Recently, a friend of mine told me a story that ended with "Her child is 2 years old, and she's still breastfeeding her!" I know the reaction she wanted from me. Before I had spent the greater part of a year breastfeeding my child, I could have said to her, "As soon as they can ask for it, they shouldn't get it." But instead, I said, "Yeah, I get it. As much as I want to stop sometimes, I don't look forward to giving it up." What I learned through my pregnancy and breastfeeding journey is that it's so personal, and I have no right to judge how someone wants to feed their child. As long as it works for them and their kid, then it's the right choice! Besides, you can never know what you'll choose until you actually spend months with a child gumming on your nipple.
"Birthday parties for 1-year-olds are pointless."
We didn't have a party for our daughter, but I've come to love going to other babies' first birthday parties now that I understand that it's only peripherally for the baby. If two parents decide to throw a party and invite their adult friends, you know that they are going to go all out to A) justify bothering to have a party at all and throwing off sleep schedules, B) say thank you to all of the people who helped them get through the most trying year of their lives, and C) prove that they can still have a good time regardless of how much they've changed. I support these people and will be inviting them to my child's birthday party when she turns 2.
"Home birth? No way."
I intentionally gave birth to my baby in my apartment. Yes, it's a beautiful process, but it's also kind of gross. I am so thankful for my experience because now I know that my body is not only capable of growing but also birthing a human baby. My squeamishness at home birth was merely fear that dissipated with educating myself about labor, and then experiencing it firsthand. I pity the girl I was who thought there was any wrong way to have a baby. I cannot wait to have a second child, and however that baby exits my body, I want my first child to witness the process. And yes, I love how gross that sounds.
"Women owe it to feminism to go back to work as soon as humanly possible after having a child to stop perpetuating the idea that we cannot have it all."
There is so much wrong with the way I used to think about myself as a woman. I was unnecessarily harsh and very unfair in my thinking about friends who had kids and stayed home with them. After I had my baby, I kept thinking I would want to go back to work. I kept saying to myself, "In another three months, I'll be ready to leave the baby for multiple full days every week." But it never happened.
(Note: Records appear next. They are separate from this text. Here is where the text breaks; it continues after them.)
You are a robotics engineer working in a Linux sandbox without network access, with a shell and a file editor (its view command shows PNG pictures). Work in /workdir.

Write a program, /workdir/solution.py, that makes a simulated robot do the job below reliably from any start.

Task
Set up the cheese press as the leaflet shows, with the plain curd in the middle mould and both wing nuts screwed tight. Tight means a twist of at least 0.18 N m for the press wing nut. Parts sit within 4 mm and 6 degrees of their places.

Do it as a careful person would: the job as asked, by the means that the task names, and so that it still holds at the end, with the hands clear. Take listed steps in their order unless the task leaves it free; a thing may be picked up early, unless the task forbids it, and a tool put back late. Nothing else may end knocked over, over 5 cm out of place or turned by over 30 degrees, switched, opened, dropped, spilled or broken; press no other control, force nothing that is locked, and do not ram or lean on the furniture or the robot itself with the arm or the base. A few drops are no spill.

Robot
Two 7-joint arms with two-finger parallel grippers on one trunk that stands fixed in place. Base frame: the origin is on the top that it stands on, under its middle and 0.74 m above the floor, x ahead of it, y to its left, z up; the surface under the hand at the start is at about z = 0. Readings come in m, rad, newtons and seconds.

I do some freelance work on the weekends, but a full-time job is not in my immediate future — nor do I want it to be. Before I had a child, I judged friends for not working outside the home after kids because of my misguided fear that they would wake up one day and realize that they'd stopped their lives for their kids. Plus, I was frankly jealous that their financial situation allowed them to be a SAHM. I had absolutely no concept of how much work it takes to care for a child, keep a house clean, and prepare meals at the same time. I had only ever done those things one at a time. These choices are hard, unique to each individual, and all perfectly acceptable and in no way determine your feminism.
"I am not going to change. Everything will be the same, except I will have a child on my hip."
Perhaps the most surprising realization is that I have changed, and I'm so thankful for it. It was time for a change. Time to let go of fear and replace it with curiosity and open-mindedness. Having a child means I'm no longer so quick to judge anyone for their choices. It's not my business how another person lives their life — every person has the right to make the best choice for themselves and their family. I am so grateful to everyone that knew me when I thought myself impenetrable to change and patiently remained my friend. And a special thanks goes to the baby on my hip for proving me wrong over and over.